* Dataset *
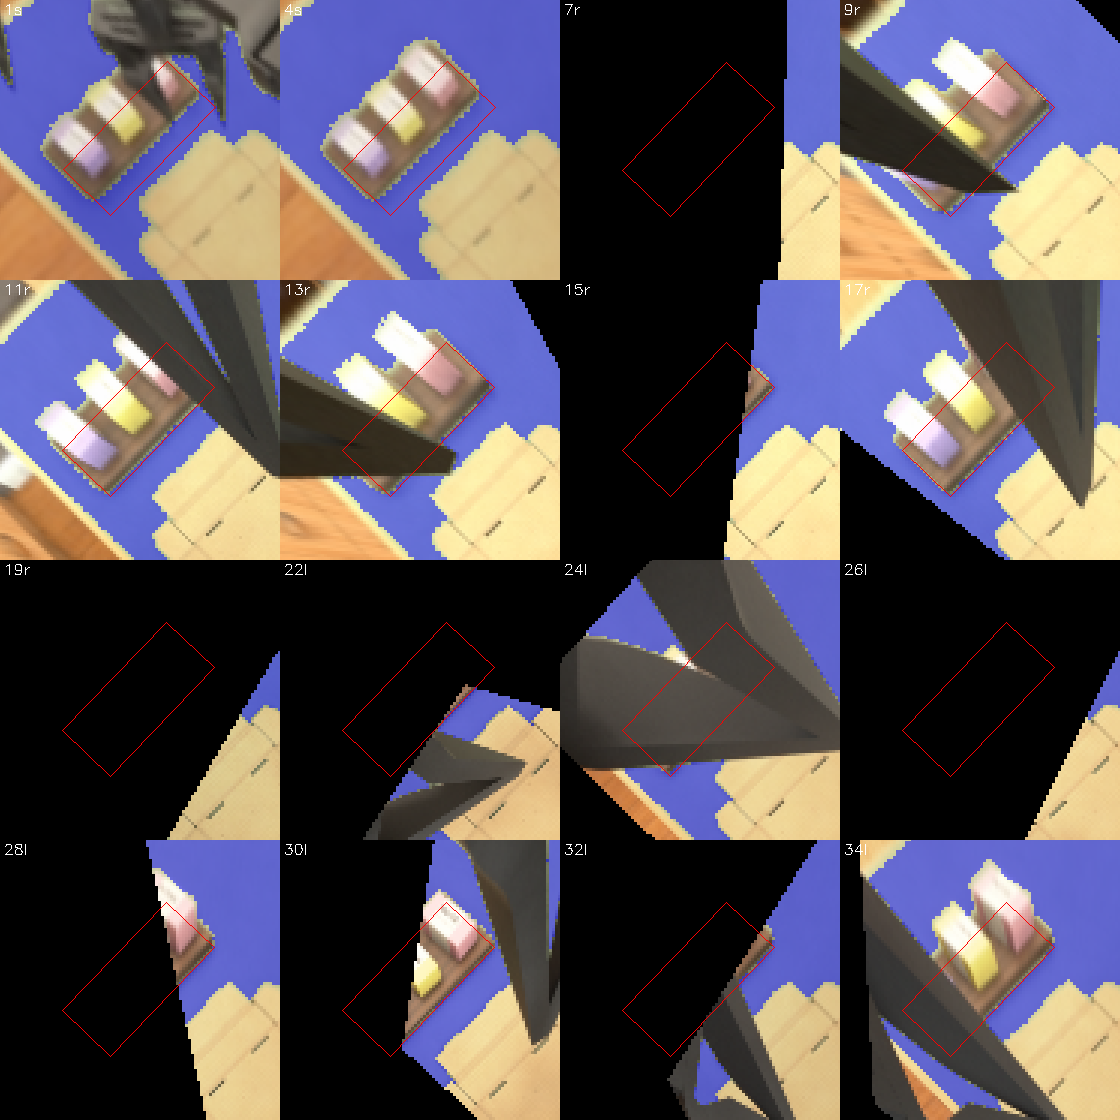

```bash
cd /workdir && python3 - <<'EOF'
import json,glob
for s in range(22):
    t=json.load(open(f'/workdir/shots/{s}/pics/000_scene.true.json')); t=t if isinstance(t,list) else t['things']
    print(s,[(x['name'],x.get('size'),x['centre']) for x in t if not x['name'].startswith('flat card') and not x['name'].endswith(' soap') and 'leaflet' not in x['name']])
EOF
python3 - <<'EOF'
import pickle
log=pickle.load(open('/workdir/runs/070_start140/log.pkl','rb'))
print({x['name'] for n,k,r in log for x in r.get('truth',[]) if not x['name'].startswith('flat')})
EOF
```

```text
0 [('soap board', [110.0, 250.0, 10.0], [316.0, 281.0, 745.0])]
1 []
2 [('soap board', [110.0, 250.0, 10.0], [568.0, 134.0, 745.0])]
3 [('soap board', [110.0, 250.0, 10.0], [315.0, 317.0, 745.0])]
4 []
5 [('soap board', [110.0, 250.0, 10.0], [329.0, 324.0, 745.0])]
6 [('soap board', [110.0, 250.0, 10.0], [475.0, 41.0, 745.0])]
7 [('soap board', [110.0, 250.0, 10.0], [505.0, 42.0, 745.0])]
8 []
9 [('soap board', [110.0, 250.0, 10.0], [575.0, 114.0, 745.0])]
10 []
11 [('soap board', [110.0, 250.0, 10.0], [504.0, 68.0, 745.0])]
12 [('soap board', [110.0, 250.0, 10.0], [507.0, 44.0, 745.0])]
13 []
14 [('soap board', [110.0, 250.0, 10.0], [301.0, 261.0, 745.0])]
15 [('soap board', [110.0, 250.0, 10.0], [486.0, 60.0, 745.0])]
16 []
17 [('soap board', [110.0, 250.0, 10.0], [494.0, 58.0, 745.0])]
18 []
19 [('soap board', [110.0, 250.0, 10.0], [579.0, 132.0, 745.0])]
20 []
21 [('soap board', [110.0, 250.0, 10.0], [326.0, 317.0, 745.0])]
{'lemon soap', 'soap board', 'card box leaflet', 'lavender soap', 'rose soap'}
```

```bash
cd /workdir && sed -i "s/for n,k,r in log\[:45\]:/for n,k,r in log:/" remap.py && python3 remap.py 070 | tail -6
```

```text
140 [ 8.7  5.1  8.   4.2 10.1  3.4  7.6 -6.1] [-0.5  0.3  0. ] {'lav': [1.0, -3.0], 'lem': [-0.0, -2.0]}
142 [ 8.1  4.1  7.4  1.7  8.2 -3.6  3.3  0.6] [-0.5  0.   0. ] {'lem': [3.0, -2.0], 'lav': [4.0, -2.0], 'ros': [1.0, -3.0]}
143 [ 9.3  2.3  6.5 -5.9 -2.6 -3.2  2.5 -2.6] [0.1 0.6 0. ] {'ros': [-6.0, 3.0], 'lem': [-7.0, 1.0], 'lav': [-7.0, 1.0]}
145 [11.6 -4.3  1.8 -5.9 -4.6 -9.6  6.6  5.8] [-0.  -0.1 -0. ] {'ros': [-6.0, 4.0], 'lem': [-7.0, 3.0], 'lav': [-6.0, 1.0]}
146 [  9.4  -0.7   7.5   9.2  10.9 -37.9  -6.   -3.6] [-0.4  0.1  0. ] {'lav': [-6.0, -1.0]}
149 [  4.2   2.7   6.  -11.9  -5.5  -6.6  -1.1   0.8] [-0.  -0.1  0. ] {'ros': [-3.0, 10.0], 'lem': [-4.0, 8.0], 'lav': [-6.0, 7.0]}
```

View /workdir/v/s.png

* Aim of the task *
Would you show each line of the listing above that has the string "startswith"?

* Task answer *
    print(s,[(x['name'],x.get('size'),x['centre']) for x in t if not x['name'].startswith('flat card') and not x['name'].endswith(' soap') and 'leaflet' not in x['name']])
print({x['name'] for n,k,r in log for x in r.get('truth',[]) if not x['name'].startswith('flat')})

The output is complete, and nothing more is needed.